People I know range from one endpoint to the other, being myself, philosophically, no doubt in one of the furthest edges of the Web Science approach. I don’t think there’s a best or a worst approach, but I also believe that:

  1. Some aspects of today’s (and tomorrow’s even more) life can only be fully explained (if possible) through a Web Science approach, e.g. Digital Natives
  2. Some other aspects can be perfectly be approached in the traditional way, but will require a “digital effort” that, if not done, no valid conclusions can emerge from such researches. Cybercrime is, all in all, crime, but it will be absolutely necessary to understand what an ISP or an IP is, what and how works digital watermarking or hashing or electronic certificates, the technical difference between phishingh and pharming. Or why e-Democracy and e-Governance will be “2.0” (and what this exactly means) or they just won’t be. Or why the number of secure servers is a good proxy to measure e-Business (I owe Michael Best pointing me to this last one, thank you!).

And I suspect that, besides our darkest geeky side, most of the scholars signing up to each and every new next killer app of the year just pretend to analyze things from the inside, to learn by doing, to catch up with our recent digital nationality.

The answer to the question Why did not Academia came up with Wikipedia? is, under this train of though, quite easy: we were far and outside. In another galaxy.
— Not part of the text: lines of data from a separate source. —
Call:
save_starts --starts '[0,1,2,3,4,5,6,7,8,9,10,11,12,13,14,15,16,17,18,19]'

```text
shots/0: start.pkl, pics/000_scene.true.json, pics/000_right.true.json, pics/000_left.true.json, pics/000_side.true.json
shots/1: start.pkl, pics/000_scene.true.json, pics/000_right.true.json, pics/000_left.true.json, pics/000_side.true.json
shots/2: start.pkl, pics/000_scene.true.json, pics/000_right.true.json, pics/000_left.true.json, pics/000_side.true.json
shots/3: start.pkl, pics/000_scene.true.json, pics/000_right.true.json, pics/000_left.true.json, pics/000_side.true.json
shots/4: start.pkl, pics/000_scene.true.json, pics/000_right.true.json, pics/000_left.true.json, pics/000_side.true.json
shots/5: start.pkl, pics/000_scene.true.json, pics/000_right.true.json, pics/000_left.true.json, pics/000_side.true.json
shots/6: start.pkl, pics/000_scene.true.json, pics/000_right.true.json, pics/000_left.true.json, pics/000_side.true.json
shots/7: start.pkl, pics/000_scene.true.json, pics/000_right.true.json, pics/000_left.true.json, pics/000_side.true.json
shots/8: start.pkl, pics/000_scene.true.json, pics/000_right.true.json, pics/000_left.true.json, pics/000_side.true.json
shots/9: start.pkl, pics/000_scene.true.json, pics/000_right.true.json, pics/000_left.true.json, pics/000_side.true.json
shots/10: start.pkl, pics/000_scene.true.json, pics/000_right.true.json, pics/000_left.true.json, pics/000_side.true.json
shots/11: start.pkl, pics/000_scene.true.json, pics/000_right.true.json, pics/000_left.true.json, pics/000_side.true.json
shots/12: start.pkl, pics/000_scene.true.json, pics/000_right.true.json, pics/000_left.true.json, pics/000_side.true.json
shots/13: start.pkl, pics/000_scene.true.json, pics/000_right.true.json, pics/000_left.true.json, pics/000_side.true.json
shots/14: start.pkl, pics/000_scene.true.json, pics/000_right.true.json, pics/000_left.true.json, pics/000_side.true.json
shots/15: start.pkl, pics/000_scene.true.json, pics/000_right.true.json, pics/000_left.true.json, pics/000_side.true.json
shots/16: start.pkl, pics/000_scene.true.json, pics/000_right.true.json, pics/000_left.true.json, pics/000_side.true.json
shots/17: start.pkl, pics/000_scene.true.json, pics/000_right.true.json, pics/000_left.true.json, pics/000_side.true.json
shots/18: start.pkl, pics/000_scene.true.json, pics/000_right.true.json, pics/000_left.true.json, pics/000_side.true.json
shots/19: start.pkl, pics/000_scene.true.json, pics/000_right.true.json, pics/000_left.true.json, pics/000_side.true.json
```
In a dimension made out of atoms and time.

Acknowledgments

I can help but end this series of articles by thanking the people that made possible one of my best fortnights so far, both at the intellectual and emotional levels.

Amar Ashar, Suzanne Henry, Colin Maclay, John Palfrey, Jonathan Zittrain, Marcus Foth, Urs Gasser and Ralph Schroeder — the core organizing committee, if I’m not wrong — deserve my highest gratitude, the one you pay by giving them your home keys and a bed in your best room when they’re around town, just that one.

The Faculty leading the seminars is one of that treasures you’d like to keep forever, specially when knowing that they came just for the pleasure of it — and how accessible, willing to share and how good listeners they were.

The attending students — my colleagues… my friends — are responsible for one of my worst headaches (knowledge overload) and heartaches (emotions overdose) ever. Never forgive you about that. I mean it. I just wish the hangover will last for long if not forever… or even get worse.

Last, but not least, I have a huge debt with Tim Kelly, Pere Fabra and Julià Minguillón for their support in me coming here. You all added up to make it possible: thank you, thanks a lot.